Olhando para a Quarta Idade, surgem outras necessidades, mais voltadas para questões do cuidado. Com o aumento da longevidade e o número maior de pessoas na faixa de 80 e 90 anos aumentam os casos de doenças crônico-degenerativas, especialmente demências. Antigamente, as poucas pessoas que chegavam a uma idade avançada eram cuidadas pela família, geralmente por mulheres. Atualmente, com a diminuição do número de crianças, a maior profissionalização das mulheres e o número alto de pessoas idosas, a família geralmente não possui estrutura para cuidar dos seus membros mais velhos.

Surge aqui a necessidade de se criarem estruturas que possam ajudar as famílias na tarefa do cuidado. Isso pode ser por Instituições de Longa Permanência para Idosos (ILPI), pode ser através de serviços que ajudam as famílias na tarefa de cuidado, pode ser em forma de centros-dia que recebem pessoas idosas durante o dia. O que será preciso é o desenvolvimento de estruturas diversificadas que possam atender às necessidades das pessoas idosas e das suas famílias nas suas diferentes situações e nos seus diferentes contextos sociais. E surge nesse contexto também a questão do financiamento do cuidado. Encontram-se, no mundo, diferentes formas disso, como um seguro obrigatório especial para financiar o cuidado, modelo que existe na Alemanha e no Japão; pode ser vinculado aos serviços de saúde existentes, que necessariamente precisam se adaptar à nova realidade do alto número de pessoas idosas em idades avançadas, ou pode ser feito por meio de serviços privados pagos, o que levanta a questão de como cuidar do grande número de pessoas idosas que não possuem condições financeiros para pagar por esses serviços.

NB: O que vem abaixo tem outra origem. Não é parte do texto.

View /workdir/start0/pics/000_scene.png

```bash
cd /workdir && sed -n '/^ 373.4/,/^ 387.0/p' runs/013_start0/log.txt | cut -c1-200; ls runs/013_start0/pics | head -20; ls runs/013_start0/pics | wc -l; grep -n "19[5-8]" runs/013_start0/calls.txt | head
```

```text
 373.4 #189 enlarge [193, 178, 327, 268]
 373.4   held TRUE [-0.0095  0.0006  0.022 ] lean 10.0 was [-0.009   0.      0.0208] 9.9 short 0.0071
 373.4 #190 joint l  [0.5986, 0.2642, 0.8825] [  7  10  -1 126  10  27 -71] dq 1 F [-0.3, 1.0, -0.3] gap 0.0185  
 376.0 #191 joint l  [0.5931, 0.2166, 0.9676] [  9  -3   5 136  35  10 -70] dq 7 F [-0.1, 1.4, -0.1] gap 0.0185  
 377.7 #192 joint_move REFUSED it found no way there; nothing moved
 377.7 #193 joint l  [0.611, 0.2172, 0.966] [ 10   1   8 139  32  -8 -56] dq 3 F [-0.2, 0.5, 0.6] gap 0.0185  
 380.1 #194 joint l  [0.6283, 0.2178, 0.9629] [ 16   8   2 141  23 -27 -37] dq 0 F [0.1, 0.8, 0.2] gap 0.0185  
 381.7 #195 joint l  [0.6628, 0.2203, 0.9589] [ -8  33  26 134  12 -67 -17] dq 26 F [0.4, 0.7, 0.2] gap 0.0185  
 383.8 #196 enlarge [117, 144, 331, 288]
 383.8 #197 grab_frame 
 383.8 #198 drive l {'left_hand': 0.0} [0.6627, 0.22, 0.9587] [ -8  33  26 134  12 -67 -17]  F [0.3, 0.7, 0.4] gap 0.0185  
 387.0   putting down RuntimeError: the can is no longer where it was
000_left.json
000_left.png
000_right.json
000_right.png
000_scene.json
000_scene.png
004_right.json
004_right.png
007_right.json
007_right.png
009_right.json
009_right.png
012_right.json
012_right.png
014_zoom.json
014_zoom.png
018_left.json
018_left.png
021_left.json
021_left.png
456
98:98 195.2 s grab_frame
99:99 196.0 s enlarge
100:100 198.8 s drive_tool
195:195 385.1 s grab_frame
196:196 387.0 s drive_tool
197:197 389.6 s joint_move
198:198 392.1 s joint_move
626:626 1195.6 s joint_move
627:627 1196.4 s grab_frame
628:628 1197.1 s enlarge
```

Isso remete a uma questão importante: a distribuição dos recursos de uma sociedade para seus membros. Já houve visões apocalípticas de guerras entre jovens e idosos a respeito dos recursos da sociedade, mas, por enquanto, a solidariedade entre as gerações, o apoio mútuo, está ajudando a evitar as perspectivas catastróficas. Entretanto, o crescente individualismo e a luta por vantagens para cada grupo pode comprometer a paz social. Nesse sentido, o debate sobre a previdência é uma questão importante para mostrar se existe um consenso de solidariedade entre gerações que visa a uma sociedade para todas as idades ou se prevalece o darwinismo social que pretende eliminar grupos considerados não produtivos.